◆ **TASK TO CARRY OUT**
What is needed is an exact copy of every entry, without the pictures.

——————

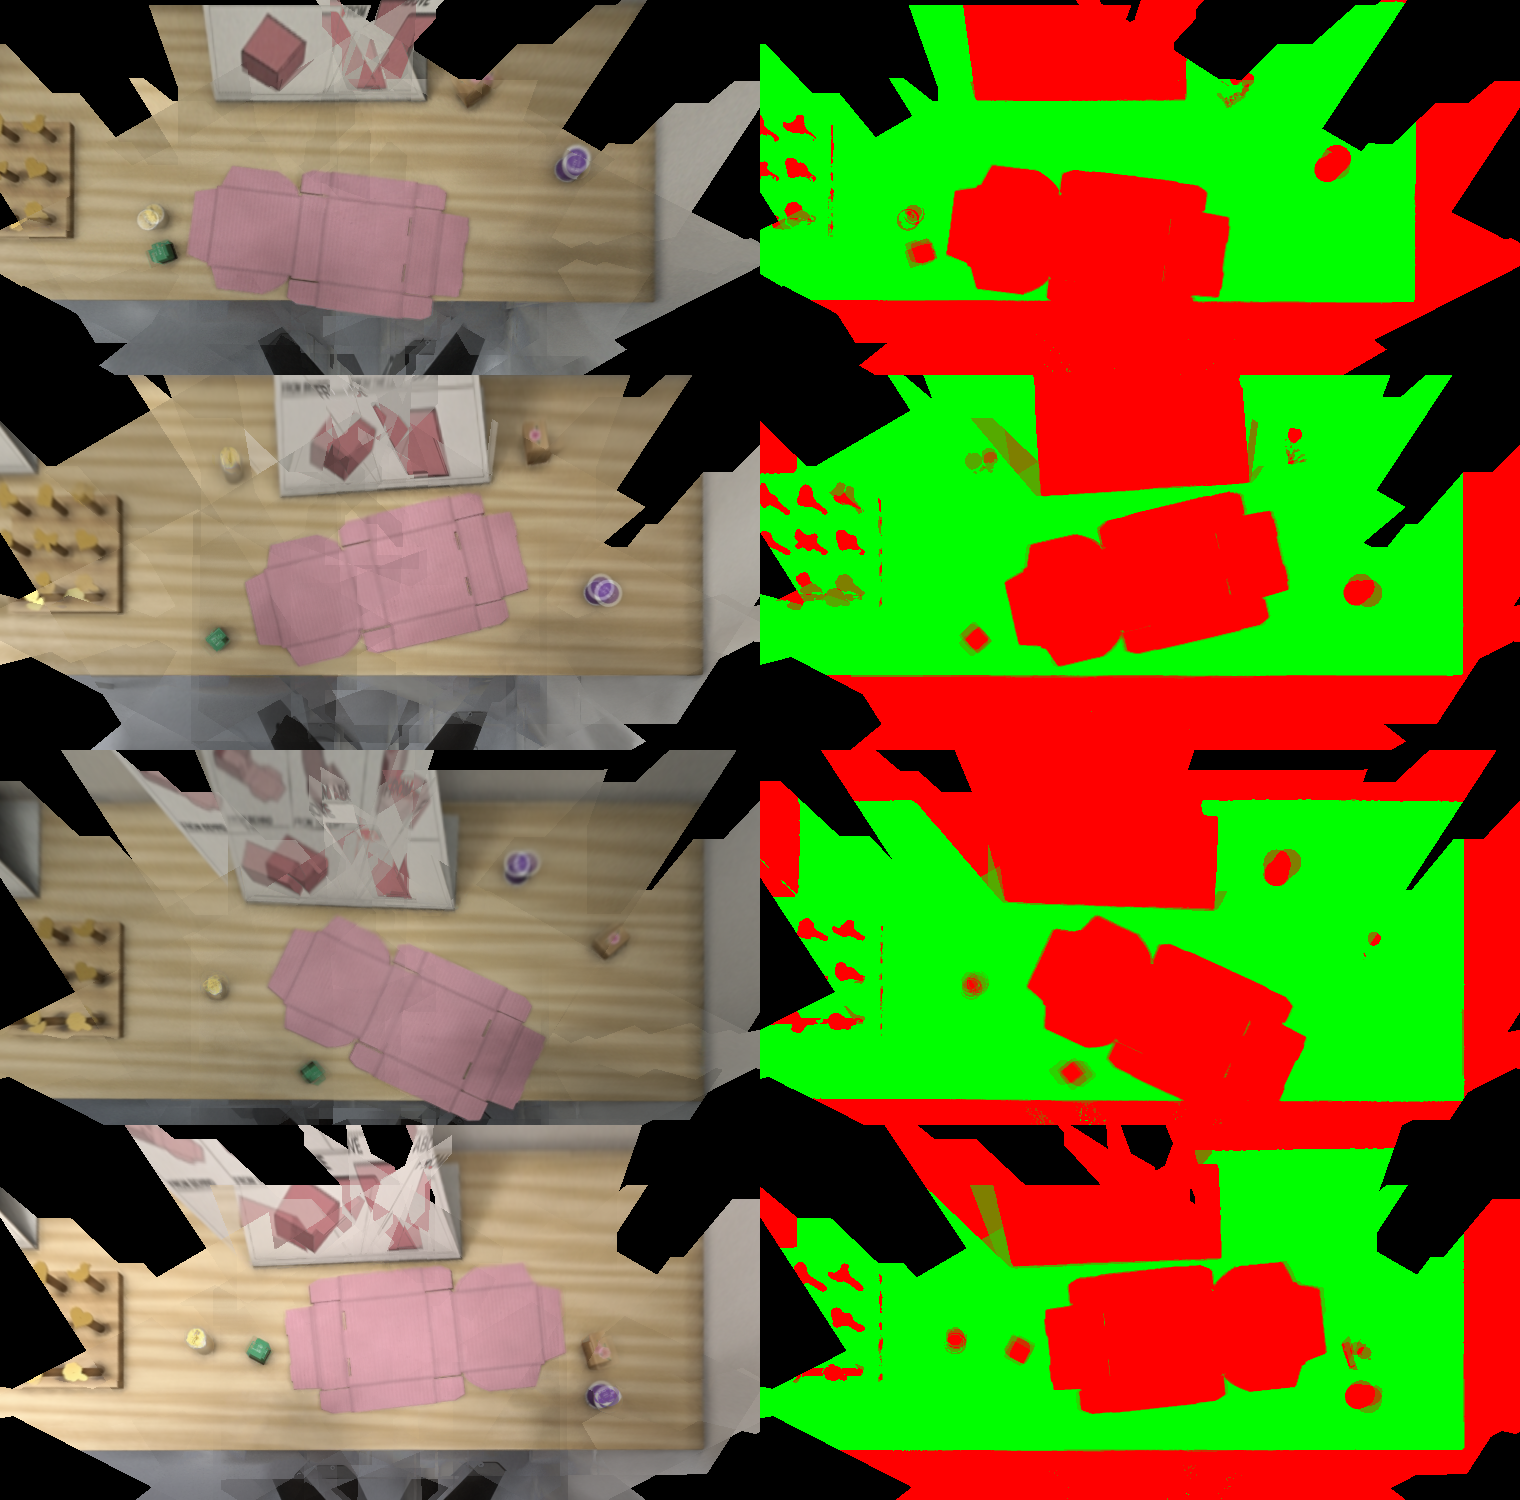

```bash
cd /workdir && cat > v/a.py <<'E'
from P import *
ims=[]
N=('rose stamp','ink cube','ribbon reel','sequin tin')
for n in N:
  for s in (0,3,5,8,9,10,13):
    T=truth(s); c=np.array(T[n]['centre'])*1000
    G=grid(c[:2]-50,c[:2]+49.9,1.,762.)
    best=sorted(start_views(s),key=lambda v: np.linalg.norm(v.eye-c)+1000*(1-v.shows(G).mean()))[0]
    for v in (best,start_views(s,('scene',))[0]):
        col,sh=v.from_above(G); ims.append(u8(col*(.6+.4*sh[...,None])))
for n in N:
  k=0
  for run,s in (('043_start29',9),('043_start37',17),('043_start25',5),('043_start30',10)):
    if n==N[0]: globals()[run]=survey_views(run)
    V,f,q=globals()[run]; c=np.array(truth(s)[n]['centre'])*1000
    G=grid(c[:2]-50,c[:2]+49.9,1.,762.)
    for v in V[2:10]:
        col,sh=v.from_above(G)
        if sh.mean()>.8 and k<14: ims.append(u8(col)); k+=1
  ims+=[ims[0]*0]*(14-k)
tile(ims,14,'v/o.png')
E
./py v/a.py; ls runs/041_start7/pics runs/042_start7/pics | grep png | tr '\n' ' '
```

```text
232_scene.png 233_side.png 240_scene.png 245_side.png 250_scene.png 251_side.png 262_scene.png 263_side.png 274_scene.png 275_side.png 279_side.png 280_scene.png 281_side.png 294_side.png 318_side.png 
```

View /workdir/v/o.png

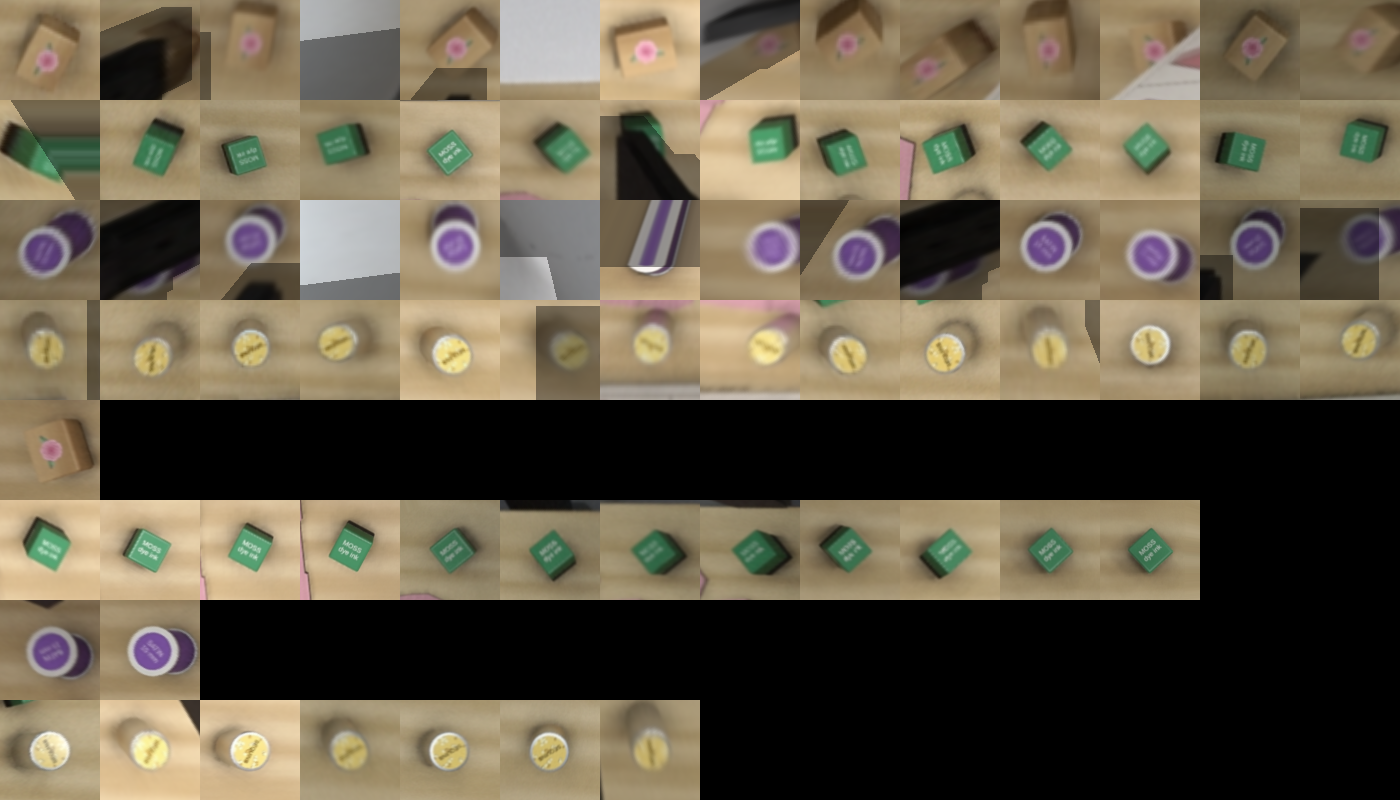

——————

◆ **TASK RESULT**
```bash
cd /workdir && cat > v/a.py <<'E'
from P import *
ims=[]
N=('rose stamp','ink cube','ribbon reel','sequin tin')
for n in N:
  for s in (0,3,5,8,9,10,13):
    T=truth(s); c=np.array(T[n]['centre'])*1000
    G=grid(c[:2]-50,c[:2]+49.9,1.,762.)
    best=sorted(start_views(s),key=lambda v: np.linalg.norm(v.eye-c)+1000*(1-v.shows(G).mean()))[0]
    for v in (best,start_views(s,('scene',))[0]):
        col,sh=v.from_above(G); ims.append(u8(col*(.6+.4*sh[...,None])))
for n in N:
  k=0
  for run,s in (('043_start29',9),('043_start37',17),('043_start25',5),('043_start30',10)):
    if n==N[0]: globals()[run]=survey_views(run)
    V,f,q=globals()[run]; c=np.array(truth(s)[n]['centre'])*1000
    G=grid(c[:2]-50,c[:2]+49.9,1.,762.)
    for v in V[2:10]:
        col,sh=v.from_above(G)
        if sh.mean()>.8 and k<14: ims.append(u8(col)); k+=1
  ims+=[ims[0]*0]*(14-k)
tile(ims,14,'v/o.png')
E
./py v/a.py; ls runs/041_start7/pics runs/042_start7/pics | grep png | tr '\n' ' '
```

```text
232_scene.png 233_side.png 240_scene.png 245_side.png 250_scene.png 251_side.png 262_scene.png 263_side.png 274_scene.png 275_side.png 279_side.png 280_scene.png 281_side.png 294_side.png 318_side.png 
```

View /workdir/v/o.png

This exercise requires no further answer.